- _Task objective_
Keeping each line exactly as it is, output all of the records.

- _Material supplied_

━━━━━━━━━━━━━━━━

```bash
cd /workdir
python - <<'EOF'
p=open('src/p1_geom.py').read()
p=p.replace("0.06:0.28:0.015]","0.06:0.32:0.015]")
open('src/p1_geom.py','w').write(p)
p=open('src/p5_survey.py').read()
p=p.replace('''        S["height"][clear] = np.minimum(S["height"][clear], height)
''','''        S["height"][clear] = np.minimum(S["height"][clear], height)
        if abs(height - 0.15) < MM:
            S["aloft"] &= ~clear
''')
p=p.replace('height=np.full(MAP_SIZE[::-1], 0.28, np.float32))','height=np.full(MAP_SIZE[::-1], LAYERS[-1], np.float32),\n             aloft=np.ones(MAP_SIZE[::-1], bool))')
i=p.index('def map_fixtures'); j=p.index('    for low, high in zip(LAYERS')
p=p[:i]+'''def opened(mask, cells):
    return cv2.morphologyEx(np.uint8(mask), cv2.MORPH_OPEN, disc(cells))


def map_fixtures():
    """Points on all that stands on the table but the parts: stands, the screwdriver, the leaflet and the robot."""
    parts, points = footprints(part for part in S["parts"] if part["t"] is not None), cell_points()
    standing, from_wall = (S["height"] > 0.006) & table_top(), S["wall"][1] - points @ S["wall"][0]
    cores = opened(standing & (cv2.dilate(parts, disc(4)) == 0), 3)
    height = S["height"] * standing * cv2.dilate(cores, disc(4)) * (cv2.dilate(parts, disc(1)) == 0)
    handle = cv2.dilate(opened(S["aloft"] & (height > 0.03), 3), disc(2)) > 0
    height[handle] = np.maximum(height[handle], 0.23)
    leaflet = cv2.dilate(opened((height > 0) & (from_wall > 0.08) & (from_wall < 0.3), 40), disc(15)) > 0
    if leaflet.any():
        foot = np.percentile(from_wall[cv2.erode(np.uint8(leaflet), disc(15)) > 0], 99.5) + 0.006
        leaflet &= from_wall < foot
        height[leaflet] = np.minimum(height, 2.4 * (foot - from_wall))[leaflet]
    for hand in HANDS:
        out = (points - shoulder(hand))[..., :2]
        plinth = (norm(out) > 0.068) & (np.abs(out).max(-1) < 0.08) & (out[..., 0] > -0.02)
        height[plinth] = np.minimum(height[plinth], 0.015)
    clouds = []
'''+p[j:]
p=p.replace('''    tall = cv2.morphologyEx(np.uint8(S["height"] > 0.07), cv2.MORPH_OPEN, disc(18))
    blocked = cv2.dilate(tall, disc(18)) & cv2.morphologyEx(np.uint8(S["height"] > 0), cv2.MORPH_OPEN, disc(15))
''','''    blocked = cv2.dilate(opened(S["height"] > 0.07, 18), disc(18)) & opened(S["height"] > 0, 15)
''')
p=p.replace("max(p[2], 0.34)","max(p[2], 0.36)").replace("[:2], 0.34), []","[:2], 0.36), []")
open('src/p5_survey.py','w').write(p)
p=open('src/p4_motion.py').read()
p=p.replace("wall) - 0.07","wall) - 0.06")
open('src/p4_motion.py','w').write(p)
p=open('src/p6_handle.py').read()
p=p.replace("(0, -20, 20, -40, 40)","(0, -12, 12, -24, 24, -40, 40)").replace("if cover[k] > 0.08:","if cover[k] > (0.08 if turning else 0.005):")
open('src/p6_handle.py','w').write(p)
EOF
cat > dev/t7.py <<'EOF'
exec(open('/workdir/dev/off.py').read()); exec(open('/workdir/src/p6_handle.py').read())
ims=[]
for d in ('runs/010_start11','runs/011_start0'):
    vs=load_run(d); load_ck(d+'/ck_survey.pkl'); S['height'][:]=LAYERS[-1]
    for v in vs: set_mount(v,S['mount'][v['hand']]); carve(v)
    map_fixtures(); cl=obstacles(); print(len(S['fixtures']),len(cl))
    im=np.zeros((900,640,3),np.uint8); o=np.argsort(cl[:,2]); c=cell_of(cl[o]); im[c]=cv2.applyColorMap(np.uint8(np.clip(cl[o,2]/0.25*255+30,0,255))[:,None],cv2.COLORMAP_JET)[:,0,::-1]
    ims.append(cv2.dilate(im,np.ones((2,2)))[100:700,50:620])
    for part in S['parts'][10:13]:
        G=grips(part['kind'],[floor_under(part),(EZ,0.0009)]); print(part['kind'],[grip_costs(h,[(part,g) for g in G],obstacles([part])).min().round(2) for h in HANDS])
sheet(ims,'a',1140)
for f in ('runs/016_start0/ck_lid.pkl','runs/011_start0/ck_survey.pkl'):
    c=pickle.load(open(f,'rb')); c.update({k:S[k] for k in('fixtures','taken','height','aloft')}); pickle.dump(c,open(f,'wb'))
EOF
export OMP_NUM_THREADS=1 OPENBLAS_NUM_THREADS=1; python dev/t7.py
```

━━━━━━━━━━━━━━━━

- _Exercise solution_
```bash
cd /workdir
python - <<'EOF'
p=open('src/p1_geom.py').read()
p=p.replace("0.06:0.28:0.015]","0.06:0.32:0.015]")
open('src/p1_geom.py','w').write(p)
p=open('src/p5_survey.py').read()
p=p.replace('''        S["height"][clear] = np.minimum(S["height"][clear], height)
''','''        S["height"][clear] = np.minimum(S["height"][clear], height)
        if abs(height - 0.15) < MM:
            S["aloft"] &= ~clear
''')
p=p.replace('height=np.full(MAP_SIZE[::-1], 0.28, np.float32))','height=np.full(MAP_SIZE[::-1], LAYERS[-1], np.float32),\n             aloft=np.ones(MAP_SIZE[::-1], bool))')
i=p.index('def map_fixtures'); j=p.index('    for low, high in zip(LAYERS')
p=p[:i]+'''def opened(mask, cells):
    return cv2.morphologyEx(np.uint8(mask), cv2.MORPH_OPEN, disc(cells))


def map_fixtures():
    """Points on all that stands on the table but the parts: stands, the screwdriver, the leaflet and the robot."""
    parts, points = footprints(part for part in S["parts"] if part["t"] is not None), cell_points()
    standing, from_wall = (S["height"] > 0.006) & table_top(), S["wall"][1] - points @ S["wall"][0]
    cores = opened(standing & (cv2.dilate(parts, disc(4)) == 0), 3)
    height = S["height"] * standing * cv2.dilate(cores, disc(4)) * (cv2.dilate(parts, disc(1)) == 0)
    handle = cv2.dilate(opened(S["aloft"] & (height > 0.03), 3), disc(2)) > 0
    height[handle] = np.maximum(height[handle], 0.23)
    leaflet = cv2.dilate(opened((height > 0) & (from_wall > 0.08) & (from_wall < 0.3), 40), disc(15)) > 0
    if leaflet.any():
        foot = np.percentile(from_wall[cv2.erode(np.uint8(leaflet), disc(15)) > 0], 99.5) + 0.006
        leaflet &= from_wall < foot
        height[leaflet] = np.minimum(height, 2.4 * (foot - from_wall))[leaflet]
    for hand in HANDS:
        out = (points - shoulder(hand))[..., :2]
        plinth = (norm(out) > 0.068) & (np.abs(out).max(-1) < 0.08) & (out[..., 0] > -0.02)
        height[plinth] = np.minimum(height[plinth], 0.015)
    clouds = []
'''+p[j:]
p=p.replace('''    tall = cv2.morphologyEx(np.uint8(S["height"] > 0.07), cv2.MORPH_OPEN, disc(18))
    blocked = cv2.dilate(tall, disc(18)) & cv2.morphologyEx(np.uint8(S["height"] > 0), cv2.MORPH_OPEN, disc(15))
''','''    blocked = cv2.dilate(opened(S["height"] > 0.07, 18), disc(18)) & opened(S["height"] > 0, 15)
''')
p=p.replace("max(p[2], 0.34)","max(p[2], 0.36)").replace("[:2], 0.34), []","[:2], 0.36), []")
open('src/p5_survey.py','w').write(p)
p=open('src/p4_motion.py').read()
p=p.replace("wall) - 0.07","wall) - 0.06")
open('src/p4_motion.py','w').write(p)
p=open('src/p6_handle.py').read()
p=p.replace("(0, -20, 20, -40, 40)","(0, -12, 12, -24, 24, -40, 40)").replace("if cover[k] > 0.08:","if cover[k] > (0.08 if turning else 0.005):")
open('src/p6_handle.py','w').write(p)
EOF
cat > dev/t7.py <<'EOF'
exec(open('/workdir/dev/off.py').read()); exec(open('/workdir/src/p6_handle.py').read())
ims=[]
for d in ('runs/010_start11','runs/011_start0'):
    vs=load_run(d); load_ck(d+'/ck_survey.pkl'); S['height'][:]=LAYERS[-1]
    for v in vs: set_mount(v,S['mount'][v['hand']]); carve(v)
    map_fixtures(); cl=obstacles(); print(len(S['fixtures']),len(cl))
    im=np.zeros((900,640,3),np.uint8); o=np.argsort(cl[:,2]); c=cell_of(cl[o]); im[c]=cv2.applyColorMap(np.uint8(np.clip(cl[o,2]/0.25*255+30,0,255))[:,None],cv2.COLORMAP_JET)[:,0,::-1]
    ims.append(cv2.dilate(im,np.ones((2,2)))[100:700,50:620])
    for part in S['parts'][10:13]:
        G=grips(part['kind'],[floor_under(part),(EZ,0.0009)]); print(part['kind'],[grip_costs(h,[(part,g) for g in G],obstacles([part])).min().round(2) for h in HANDS])
sheet(ims,'a',1140)
for f in ('runs/016_start0/ck_lid.pkl','runs/011_start0/ck_survey.pkl'):
    c=pickle.load(open(f,'rb')); c.update({k:S[k] for k in('fixtures','taken','height','aloft')}); pickle.dump(c,open(f,'wb'))
EOF
export OMP_NUM_THREADS=1 OPENBLAS_NUM_THREADS=1; python dev/t7.py
```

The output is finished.